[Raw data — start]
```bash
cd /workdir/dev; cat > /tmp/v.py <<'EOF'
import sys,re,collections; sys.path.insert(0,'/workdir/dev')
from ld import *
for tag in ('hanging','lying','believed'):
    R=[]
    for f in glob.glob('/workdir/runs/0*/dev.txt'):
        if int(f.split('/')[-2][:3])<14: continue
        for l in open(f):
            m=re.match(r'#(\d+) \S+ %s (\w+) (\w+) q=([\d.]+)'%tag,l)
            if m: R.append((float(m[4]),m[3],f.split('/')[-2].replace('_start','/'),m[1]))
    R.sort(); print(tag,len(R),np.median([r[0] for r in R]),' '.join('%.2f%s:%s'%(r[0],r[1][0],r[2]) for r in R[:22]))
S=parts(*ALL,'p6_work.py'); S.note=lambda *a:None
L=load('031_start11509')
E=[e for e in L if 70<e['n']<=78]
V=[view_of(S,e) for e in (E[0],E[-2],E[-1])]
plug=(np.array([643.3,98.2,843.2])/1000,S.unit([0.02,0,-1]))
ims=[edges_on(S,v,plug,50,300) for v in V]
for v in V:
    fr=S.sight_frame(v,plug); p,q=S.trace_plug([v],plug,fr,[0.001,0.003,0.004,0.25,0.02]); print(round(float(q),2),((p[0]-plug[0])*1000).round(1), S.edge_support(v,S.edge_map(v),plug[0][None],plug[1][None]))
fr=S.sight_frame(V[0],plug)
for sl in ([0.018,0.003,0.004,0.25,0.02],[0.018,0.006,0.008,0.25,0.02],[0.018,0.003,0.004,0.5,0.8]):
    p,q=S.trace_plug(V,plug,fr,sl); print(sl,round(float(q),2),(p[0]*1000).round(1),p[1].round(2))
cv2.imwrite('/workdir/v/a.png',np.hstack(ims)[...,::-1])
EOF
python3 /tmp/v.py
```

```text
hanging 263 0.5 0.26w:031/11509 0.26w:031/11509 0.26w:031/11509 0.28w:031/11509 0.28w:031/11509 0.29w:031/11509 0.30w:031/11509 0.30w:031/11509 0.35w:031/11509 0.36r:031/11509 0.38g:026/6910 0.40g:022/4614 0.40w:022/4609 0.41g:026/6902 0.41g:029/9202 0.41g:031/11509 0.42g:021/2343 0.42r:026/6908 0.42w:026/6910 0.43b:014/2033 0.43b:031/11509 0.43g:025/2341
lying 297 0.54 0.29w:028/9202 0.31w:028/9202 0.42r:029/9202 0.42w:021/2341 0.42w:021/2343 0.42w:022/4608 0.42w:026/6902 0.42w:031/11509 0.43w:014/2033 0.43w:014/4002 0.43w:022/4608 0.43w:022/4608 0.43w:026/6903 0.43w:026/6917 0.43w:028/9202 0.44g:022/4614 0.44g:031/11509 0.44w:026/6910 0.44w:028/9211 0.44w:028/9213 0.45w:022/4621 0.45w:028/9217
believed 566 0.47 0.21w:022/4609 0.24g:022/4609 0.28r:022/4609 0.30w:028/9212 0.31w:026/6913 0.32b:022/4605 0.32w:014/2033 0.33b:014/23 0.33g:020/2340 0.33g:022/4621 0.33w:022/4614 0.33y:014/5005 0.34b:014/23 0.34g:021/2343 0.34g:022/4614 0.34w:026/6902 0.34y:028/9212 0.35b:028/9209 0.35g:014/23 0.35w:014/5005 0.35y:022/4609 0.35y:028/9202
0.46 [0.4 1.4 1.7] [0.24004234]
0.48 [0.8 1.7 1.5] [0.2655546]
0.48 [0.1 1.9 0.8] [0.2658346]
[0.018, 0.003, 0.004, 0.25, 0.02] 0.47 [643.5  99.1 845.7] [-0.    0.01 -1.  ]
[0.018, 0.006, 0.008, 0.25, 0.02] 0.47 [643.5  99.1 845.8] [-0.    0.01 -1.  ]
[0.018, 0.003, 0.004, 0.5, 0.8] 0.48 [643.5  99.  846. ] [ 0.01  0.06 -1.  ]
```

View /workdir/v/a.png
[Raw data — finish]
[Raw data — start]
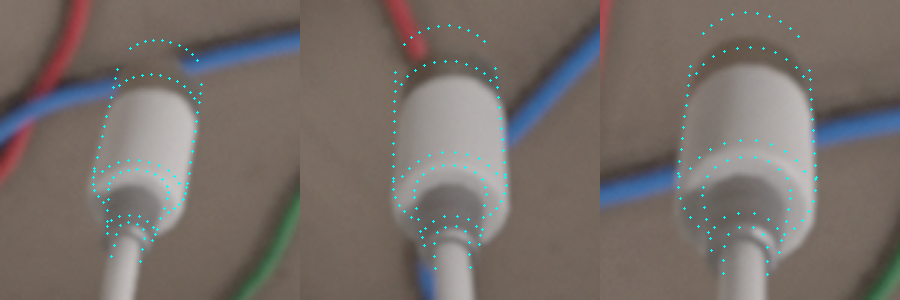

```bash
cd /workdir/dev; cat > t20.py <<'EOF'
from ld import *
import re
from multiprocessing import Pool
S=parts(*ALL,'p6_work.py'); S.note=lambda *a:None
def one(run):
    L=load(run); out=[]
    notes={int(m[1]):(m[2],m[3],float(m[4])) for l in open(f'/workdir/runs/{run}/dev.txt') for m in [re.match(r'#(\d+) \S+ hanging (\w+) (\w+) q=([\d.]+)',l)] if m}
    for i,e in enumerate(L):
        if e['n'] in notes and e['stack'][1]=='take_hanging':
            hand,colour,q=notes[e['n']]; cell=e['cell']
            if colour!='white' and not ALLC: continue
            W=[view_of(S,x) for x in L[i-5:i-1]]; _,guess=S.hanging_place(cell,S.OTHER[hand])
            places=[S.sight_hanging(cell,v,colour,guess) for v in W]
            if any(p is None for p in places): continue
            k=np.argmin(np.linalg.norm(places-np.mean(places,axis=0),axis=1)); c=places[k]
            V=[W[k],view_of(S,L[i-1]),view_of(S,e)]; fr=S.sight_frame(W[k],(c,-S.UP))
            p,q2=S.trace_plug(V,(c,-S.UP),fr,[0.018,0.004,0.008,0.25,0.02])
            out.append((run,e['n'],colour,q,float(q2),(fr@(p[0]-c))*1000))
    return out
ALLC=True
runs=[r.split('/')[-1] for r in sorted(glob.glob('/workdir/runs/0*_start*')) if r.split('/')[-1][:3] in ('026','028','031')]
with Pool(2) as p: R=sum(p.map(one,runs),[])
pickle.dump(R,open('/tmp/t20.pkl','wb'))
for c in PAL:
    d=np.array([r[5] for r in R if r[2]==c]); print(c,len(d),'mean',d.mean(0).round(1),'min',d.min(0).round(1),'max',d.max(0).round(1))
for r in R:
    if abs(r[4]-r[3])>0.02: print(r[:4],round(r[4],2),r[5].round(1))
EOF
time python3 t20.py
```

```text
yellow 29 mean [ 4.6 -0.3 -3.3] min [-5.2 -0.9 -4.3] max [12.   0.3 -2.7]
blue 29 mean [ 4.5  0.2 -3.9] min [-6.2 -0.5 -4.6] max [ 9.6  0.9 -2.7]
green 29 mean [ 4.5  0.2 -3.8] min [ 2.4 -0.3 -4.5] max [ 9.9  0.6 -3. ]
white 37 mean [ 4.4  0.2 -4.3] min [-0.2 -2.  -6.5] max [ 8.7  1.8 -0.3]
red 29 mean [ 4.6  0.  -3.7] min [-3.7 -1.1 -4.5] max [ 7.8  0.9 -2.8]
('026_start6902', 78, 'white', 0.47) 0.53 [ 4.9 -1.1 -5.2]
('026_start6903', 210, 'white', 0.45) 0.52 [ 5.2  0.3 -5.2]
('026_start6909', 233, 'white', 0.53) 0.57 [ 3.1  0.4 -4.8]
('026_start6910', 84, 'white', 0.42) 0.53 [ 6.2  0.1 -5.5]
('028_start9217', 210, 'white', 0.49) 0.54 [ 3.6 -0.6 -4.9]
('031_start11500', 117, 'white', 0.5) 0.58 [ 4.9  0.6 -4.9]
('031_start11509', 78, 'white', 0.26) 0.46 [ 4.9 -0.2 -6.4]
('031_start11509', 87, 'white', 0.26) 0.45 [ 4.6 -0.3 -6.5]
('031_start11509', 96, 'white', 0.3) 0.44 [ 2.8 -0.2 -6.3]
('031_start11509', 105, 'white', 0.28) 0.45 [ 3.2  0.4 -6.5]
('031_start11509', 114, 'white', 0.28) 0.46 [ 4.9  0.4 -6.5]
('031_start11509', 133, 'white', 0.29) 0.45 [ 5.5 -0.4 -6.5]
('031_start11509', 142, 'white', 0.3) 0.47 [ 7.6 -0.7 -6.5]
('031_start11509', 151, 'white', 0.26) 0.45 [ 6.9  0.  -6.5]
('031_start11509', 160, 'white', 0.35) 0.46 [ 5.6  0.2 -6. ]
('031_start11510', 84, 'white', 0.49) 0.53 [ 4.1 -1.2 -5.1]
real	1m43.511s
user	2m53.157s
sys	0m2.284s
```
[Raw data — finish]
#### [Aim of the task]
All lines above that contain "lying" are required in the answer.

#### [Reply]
for tag in ('hanging','lying','believed'):
lying 297 0.54 0.29w:028/9202 0.31w:028/9202 0.42r:029/9202 0.42w:021/2341 0.42w:021/2343 0.42w:022/4608 0.42w:026/6902 0.42w:031/11509 0.43w:014/2033 0.43w:014/4002 0.43w:022/4608 0.43w:022/4608 0.43w:026/6903 0.43w:026/6917 0.43w:028/9202 0.44g:022/4614 0.44g:031/11509 0.44w:026/6910 0.44w:028/9211 0.44w:028/9213 0.45w:022/4621 0.45w:028/9217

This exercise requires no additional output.